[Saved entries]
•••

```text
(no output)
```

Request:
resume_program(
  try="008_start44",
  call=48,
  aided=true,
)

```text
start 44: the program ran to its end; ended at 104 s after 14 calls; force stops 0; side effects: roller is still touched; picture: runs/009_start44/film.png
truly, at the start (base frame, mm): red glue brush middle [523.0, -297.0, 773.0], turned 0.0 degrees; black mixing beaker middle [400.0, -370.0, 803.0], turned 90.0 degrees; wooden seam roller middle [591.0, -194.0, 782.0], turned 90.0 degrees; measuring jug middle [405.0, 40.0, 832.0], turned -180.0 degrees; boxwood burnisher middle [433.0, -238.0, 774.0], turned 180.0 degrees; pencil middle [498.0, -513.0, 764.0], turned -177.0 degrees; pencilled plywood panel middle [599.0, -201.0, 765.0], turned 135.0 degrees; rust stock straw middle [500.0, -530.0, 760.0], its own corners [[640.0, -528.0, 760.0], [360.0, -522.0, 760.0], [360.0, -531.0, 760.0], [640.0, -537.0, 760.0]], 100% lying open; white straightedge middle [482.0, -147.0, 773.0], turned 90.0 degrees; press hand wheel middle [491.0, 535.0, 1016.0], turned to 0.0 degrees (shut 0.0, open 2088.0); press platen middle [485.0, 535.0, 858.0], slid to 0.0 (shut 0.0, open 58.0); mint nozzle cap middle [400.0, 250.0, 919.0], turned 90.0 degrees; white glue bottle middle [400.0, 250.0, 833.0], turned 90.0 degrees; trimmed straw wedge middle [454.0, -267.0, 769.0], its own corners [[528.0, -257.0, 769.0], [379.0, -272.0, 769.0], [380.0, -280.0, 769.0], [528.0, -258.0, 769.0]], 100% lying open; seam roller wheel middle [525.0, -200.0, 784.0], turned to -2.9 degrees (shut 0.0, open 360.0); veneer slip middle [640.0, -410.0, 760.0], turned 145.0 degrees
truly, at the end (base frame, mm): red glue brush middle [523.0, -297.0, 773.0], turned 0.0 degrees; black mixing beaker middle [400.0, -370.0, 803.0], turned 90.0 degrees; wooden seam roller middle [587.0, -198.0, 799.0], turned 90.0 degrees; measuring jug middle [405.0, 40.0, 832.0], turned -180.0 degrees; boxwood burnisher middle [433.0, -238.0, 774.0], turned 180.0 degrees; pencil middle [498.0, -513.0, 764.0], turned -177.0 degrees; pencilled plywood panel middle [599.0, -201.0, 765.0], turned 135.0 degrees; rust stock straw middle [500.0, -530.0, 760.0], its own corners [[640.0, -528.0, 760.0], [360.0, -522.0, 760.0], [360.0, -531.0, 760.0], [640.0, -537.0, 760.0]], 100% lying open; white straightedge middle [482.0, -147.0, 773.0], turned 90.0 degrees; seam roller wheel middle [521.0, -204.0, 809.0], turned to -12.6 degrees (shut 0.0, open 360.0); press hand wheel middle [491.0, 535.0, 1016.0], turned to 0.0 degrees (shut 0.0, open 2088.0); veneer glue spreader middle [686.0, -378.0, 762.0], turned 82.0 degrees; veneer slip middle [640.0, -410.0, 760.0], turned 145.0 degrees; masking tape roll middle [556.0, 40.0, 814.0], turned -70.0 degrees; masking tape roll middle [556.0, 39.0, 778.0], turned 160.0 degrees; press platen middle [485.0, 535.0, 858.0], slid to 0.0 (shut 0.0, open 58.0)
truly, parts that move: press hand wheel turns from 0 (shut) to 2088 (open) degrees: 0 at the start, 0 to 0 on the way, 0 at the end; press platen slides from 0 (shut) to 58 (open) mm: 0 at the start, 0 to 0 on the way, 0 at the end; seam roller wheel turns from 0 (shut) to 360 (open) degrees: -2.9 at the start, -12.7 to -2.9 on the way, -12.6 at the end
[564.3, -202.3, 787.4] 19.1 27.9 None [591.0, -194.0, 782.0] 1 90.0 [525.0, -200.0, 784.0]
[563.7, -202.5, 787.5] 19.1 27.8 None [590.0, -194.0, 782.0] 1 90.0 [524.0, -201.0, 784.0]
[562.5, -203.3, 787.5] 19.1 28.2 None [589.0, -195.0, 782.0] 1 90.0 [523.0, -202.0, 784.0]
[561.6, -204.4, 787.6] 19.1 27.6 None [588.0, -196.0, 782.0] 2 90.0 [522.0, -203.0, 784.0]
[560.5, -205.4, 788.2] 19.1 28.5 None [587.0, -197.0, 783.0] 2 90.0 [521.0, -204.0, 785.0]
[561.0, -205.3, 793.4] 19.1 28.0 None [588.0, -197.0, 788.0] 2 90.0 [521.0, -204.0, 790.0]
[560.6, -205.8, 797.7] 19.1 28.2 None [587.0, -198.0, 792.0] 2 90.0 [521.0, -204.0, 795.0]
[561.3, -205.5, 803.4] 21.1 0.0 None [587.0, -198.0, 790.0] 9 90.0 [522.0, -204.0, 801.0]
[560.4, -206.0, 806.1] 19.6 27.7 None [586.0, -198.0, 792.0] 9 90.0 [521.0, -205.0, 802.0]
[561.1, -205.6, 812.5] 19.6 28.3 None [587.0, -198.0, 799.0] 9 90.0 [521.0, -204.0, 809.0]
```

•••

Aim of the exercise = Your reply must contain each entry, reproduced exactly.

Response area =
```text
(no output)
```

Request:
resume_program(
  try="008_start44",
  call=48,
  aided=true,
)

```text
start 44: the program ran to its end; ended at 104 s after 14 calls; force stops 0; side effects: roller is still touched; picture: runs/009_start44/film.png
truly, at the start (base frame, mm): red glue brush middle [523.0, -297.0, 773.0], turned 0.0 degrees; black mixing beaker middle [400.0, -370.0, 803.0], turned 90.0 degrees; wooden seam roller middle [591.0, -194.0, 782.0], turned 90.0 degrees; measuring jug middle [405.0, 40.0, 832.0], turned -180.0 degrees; boxwood burnisher middle [433.0, -238.0, 774.0], turned 180.0 degrees; pencil middle [498.0, -513.0, 764.0], turned -177.0 degrees; pencilled plywood panel middle [599.0, -201.0, 765.0], turned 135.0 degrees; rust stock straw middle [500.0, -530.0, 760.0], its own corners [[640.0, -528.0, 760.0], [360.0, -522.0, 760.0], [360.0, -531.0, 760.0], [640.0, -537.0, 760.0]], 100% lying open; white straightedge middle [482.0, -147.0, 773.0], turned 90.0 degrees; press hand wheel middle [491.0, 535.0, 1016.0], turned to 0.0 degrees (shut 0.0, open 2088.0); press platen middle [485.0, 535.0, 858.0], slid to 0.0 (shut 0.0, open 58.0); mint nozzle cap middle [400.0, 250.0, 919.0], turned 90.0 degrees; white glue bottle middle [400.0, 250.0, 833.0], turned 90.0 degrees; trimmed straw wedge middle [454.0, -267.0, 769.0], its own corners [[528.0, -257.0, 769.0], [379.0, -272.0, 769.0], [380.0, -280.0, 769.0], [528.0, -258.0, 769.0]], 100% lying open; seam roller wheel middle [525.0, -200.0, 784.0], turned to -2.9 degrees (shut 0.0, open 360.0); veneer slip middle [640.0, -410.0, 760.0], turned 145.0 degrees
truly, at the end (base frame, mm): red glue brush middle [523.0, -297.0, 773.0], turned 0.0 degrees; black mixing beaker middle [400.0, -370.0, 803.0], turned 90.0 degrees; wooden seam roller middle [587.0, -198.0, 799.0], turned 90.0 degrees; measuring jug middle [405.0, 40.0, 832.0], turned -180.0 degrees; boxwood burnisher middle [433.0, -238.0, 774.0], turned 180.0 degrees; pencil middle [498.0, -513.0, 764.0], turned -177.0 degrees; pencilled plywood panel middle [599.0, -201.0, 765.0], turned 135.0 degrees; rust stock straw middle [500.0, -530.0, 760.0], its own corners [[640.0, -528.0, 760.0], [360.0, -522.0, 760.0], [360.0, -531.0, 760.0], [640.0, -537.0, 760.0]], 100% lying open; white straightedge middle [482.0, -147.0, 773.0], turned 90.0 degrees; seam roller wheel middle [521.0, -204.0, 809.0], turned to -12.6 degrees (shut 0.0, open 360.0); press hand wheel middle [491.0, 535.0, 1016.0], turned to 0.0 degrees (shut 0.0, open 2088.0); veneer glue spreader middle [686.0, -378.0, 762.0], turned 82.0 degrees; veneer slip middle [640.0, -410.0, 760.0], turned 145.0 degrees; masking tape roll middle [556.0, 40.0, 814.0], turned -70.0 degrees; masking tape roll middle [556.0, 39.0, 778.0], turned 160.0 degrees; press platen middle [485.0, 535.0, 858.0], slid to 0.0 (shut 0.0, open 58.0)
truly, parts that move: press hand wheel turns from 0 (shut) to 2088 (open) degrees: 0 at the start, 0 to 0 on the way, 0 at the end; press platen slides from 0 (shut) to 58 (open) mm: 0 at the start, 0 to 0 on the way, 0 at the end; seam roller wheel turns from 0 (shut) to 360 (open) degrees: -2.9 at the start, -12.7 to -2.9 on the way, -12.6 at the end
[564.3, -202.3, 787.4] 19.1 27.9 None [591.0, -194.0, 782.0] 1 90.0 [525.0, -200.0, 784.0]
[563.7, -202.5, 787.5] 19.1 27.8 None [590.0, -194.0, 782.0] 1 90.0 [524.0, -201.0, 784.0]
[562.5, -203.3, 787.5] 19.1 28.2 None [589.0, -195.0, 782.0] 1 90.0 [523.0, -202.0, 784.0]
[561.6, -204.4, 787.6] 19.1 27.6 None [588.0, -196.0, 782.0] 2 90.0 [522.0, -203.0, 784.0]
[560.5, -205.4, 788.2] 19.1 28.5 None [587.0, -197.0, 783.0] 2 90.0 [521.0, -204.0, 785.0]
[561.0, -205.3, 793.4] 19.1 28.0 None [588.0, -197.0, 788.0] 2 90.0 [521.0, -204.0, 790.0]
[560.6, -205.8, 797.7] 19.1 28.2 None [587.0, -198.0, 792.0] 2 90.0 [521.0, -204.0, 795.0]
[561.3, -205.5, 803.4] 21.1 0.0 None [587.0, -198.0, 790.0] 9 90.0 [522.0, -204.0, 801.0]
[560.4, -206.0, 806.1] 19.6 27.7 None [586.0, -198.0, 792.0] 9 90.0 [521.0, -205.0, 802.0]
[561.1, -205.6, 812.5] 19.6 28.3 None [587.0, -198.0, 799.0] 9 90.0 [521.0, -204.0, 809.0]
```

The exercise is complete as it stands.